“DON’T TRY” reads one more flat tomb stone at Green Hills Memorial Park in Rancho Palos Verdes. Not just any corpse resides here though; it is the final resting place of Charles Bukowski, one of America’s most soulful and productive street writers. What he did for the word in American poetry is only comparable to what Jimi Hendrix did to expand the vocabulary of the electric guitar. He made the impossible possible, growing beyond pretentious University ‘poetry’ and the writing trends of the times. Bukowski transcended conformity and expectations, being chained to neither etiquette nor impotence. In this process he found and forged his own voice; a voice that continues to influence and inspire writers a world apart to this very day.

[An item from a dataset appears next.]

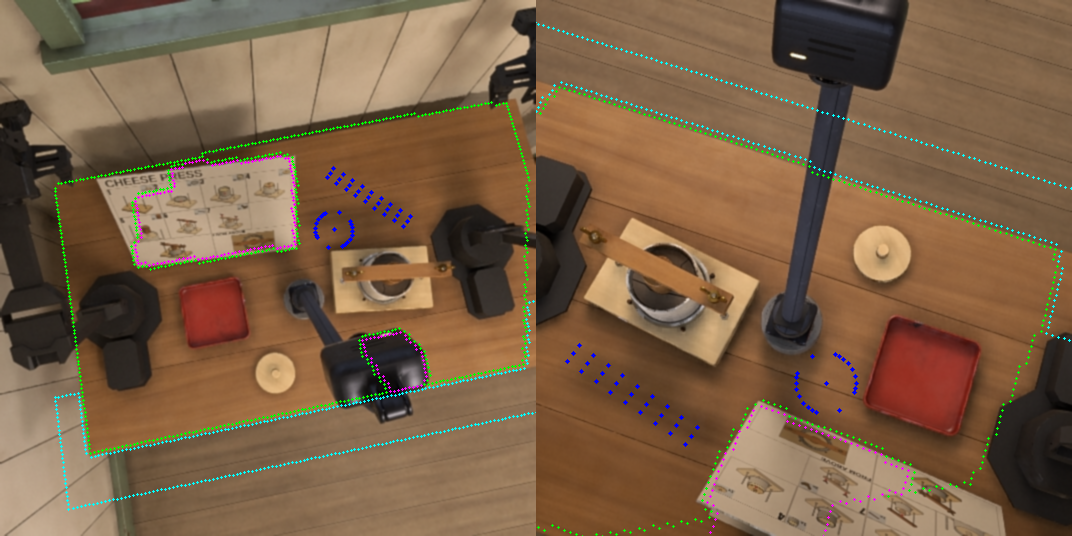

This last odyssey started when I received a letter from my local book store informing me of a bus tour of Charles Bukowski’s life here in Los Angeles, California. I was bewildered; “How the hell do they know I love Bukowski…? Oh yes, the purchases I’ve made, it is a book store after all…” I laughed with the old writer’s phantom. Can you imagine the story? What would he say? Former postal worker and world-renowned drunk who did not want to work a day job, yet too scared to quit, fulfilling his destiny as literary genius? “People want to see my old stomping grounds? Save your time, buy some booze or go to the bar… no money? Then go to your local library…”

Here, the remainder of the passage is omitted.